EU vote bolsters flagging emissions trading scheme

Parliament votes to hold back oversupply of carbon allowances in “game changing” move for EU climate action

(Pic: Bigstock)

(Pic: Bigstock)

By Sophie Yeo

The European Parliament has voted tackle an oversupply of carbon allowances that has proved a barrier to effective climate action.

The legislation will establish a “market stability reserve”, which will hold back allowances – each typically a tonne of carbon – auctioned over 2014-16, preventing them from flooding the market as from 2018.

There is currently a two billion tonne oversupply of carbon allowances in the EU, which has posed a headache for its emissions trading scheme.

It means energy companies and heavy industry can get round emissions targets by buying cheap carbon offsets as opposed to slashing their carbon footprint.

If agreed by the European Commission and the European Council, today’s vote will prevent a rush of around 1.6 billion allowances – including 900 million backloaded allowances and roughly 700 million unassigned free allowances – flooding the market in 2019 and 2020.

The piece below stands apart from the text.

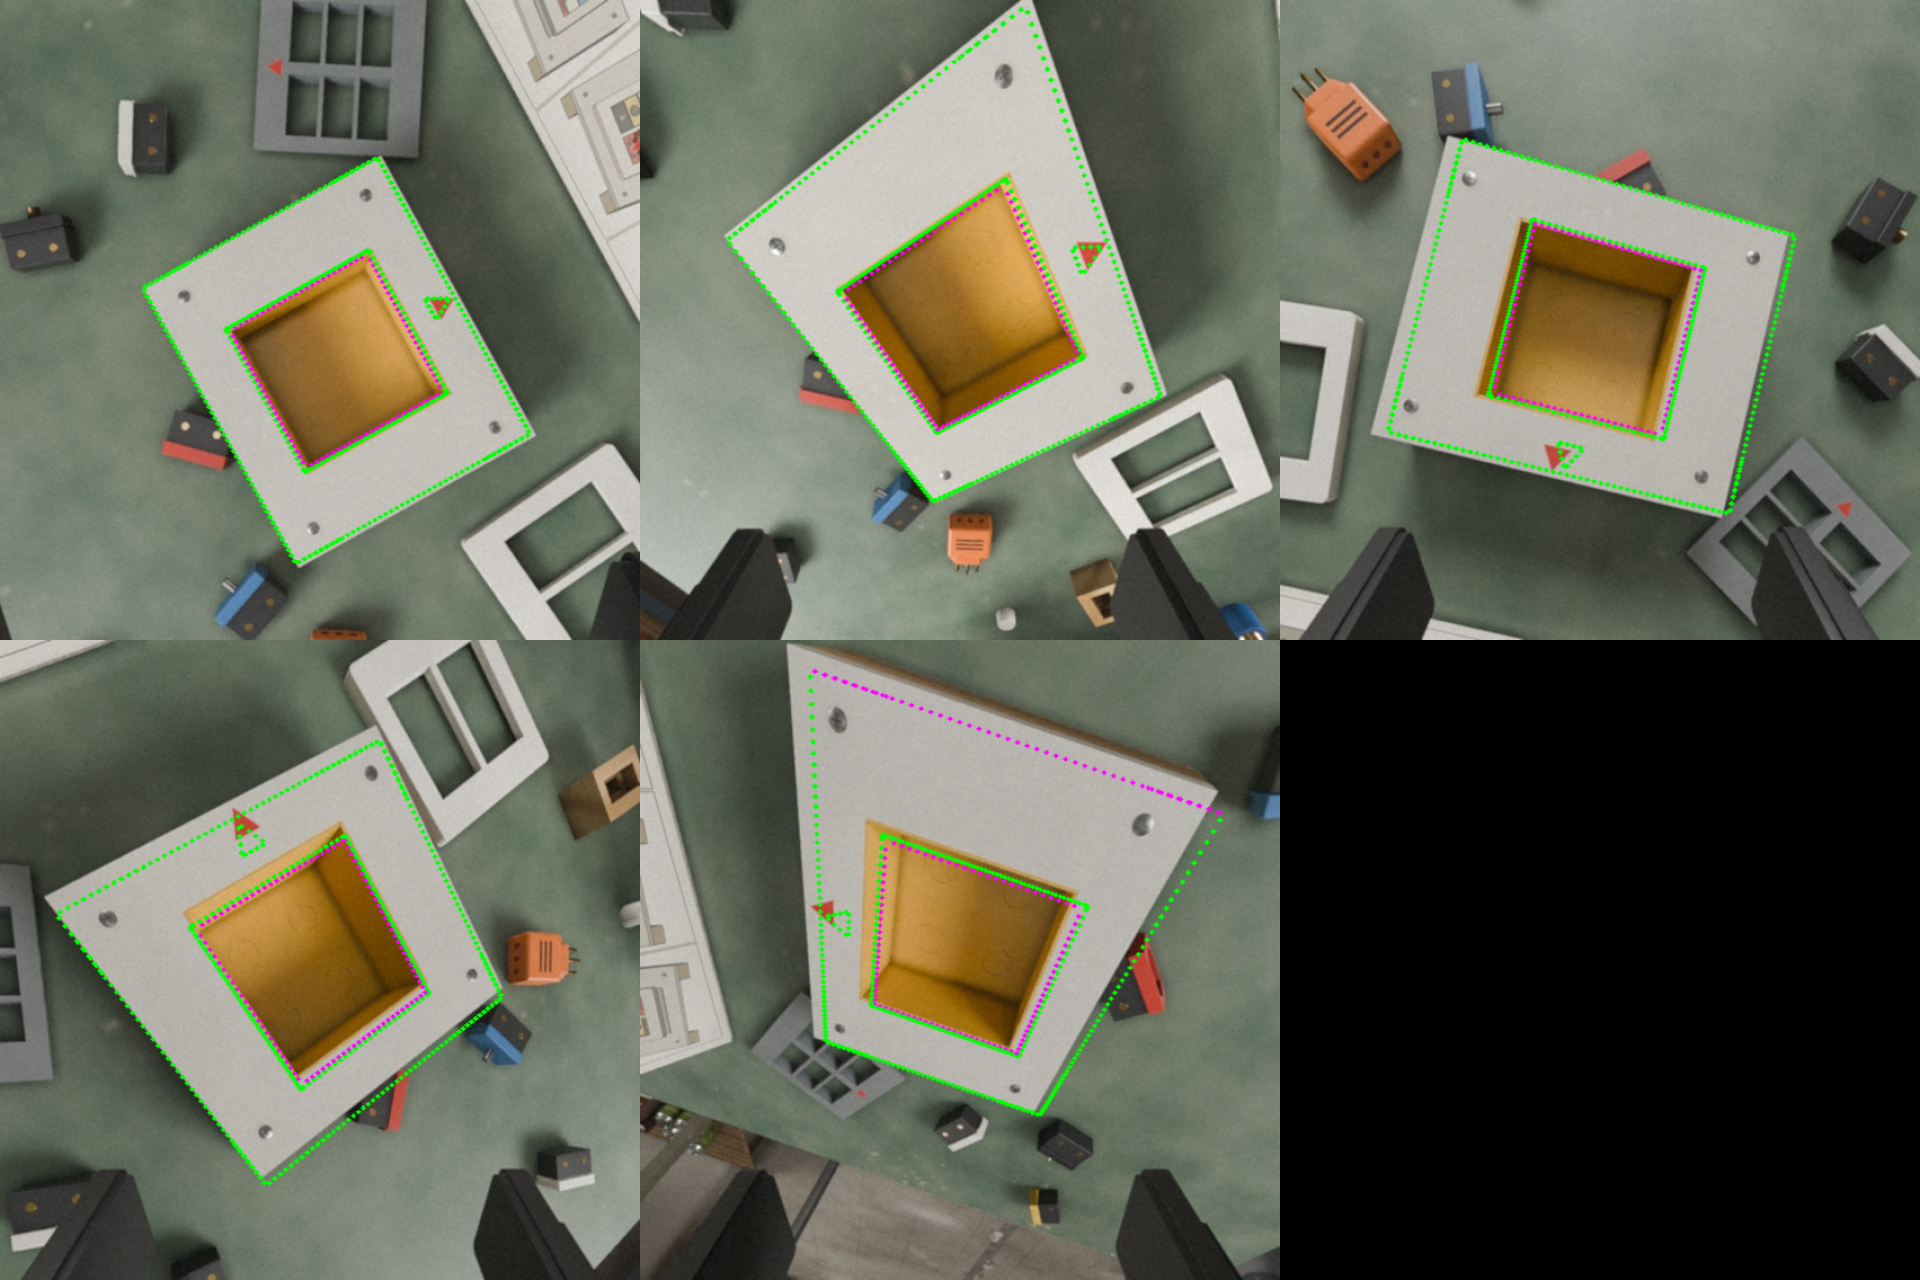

“The decision to move more than 900 million EU allowances into the reserve instead of releasing them back to the market is welcome news,” said Dirk Forrister, president of the International Emissions Trading Association.

Bryony Worthington, founder of the Sandbag think-tank, called the move a “game changer” for Europe.

“It now falls to the European Council under the Latvian presidency to build on the decision reached by the Environment Committee today and make Europe’s flagship climate policy the instrument it was intended to be.”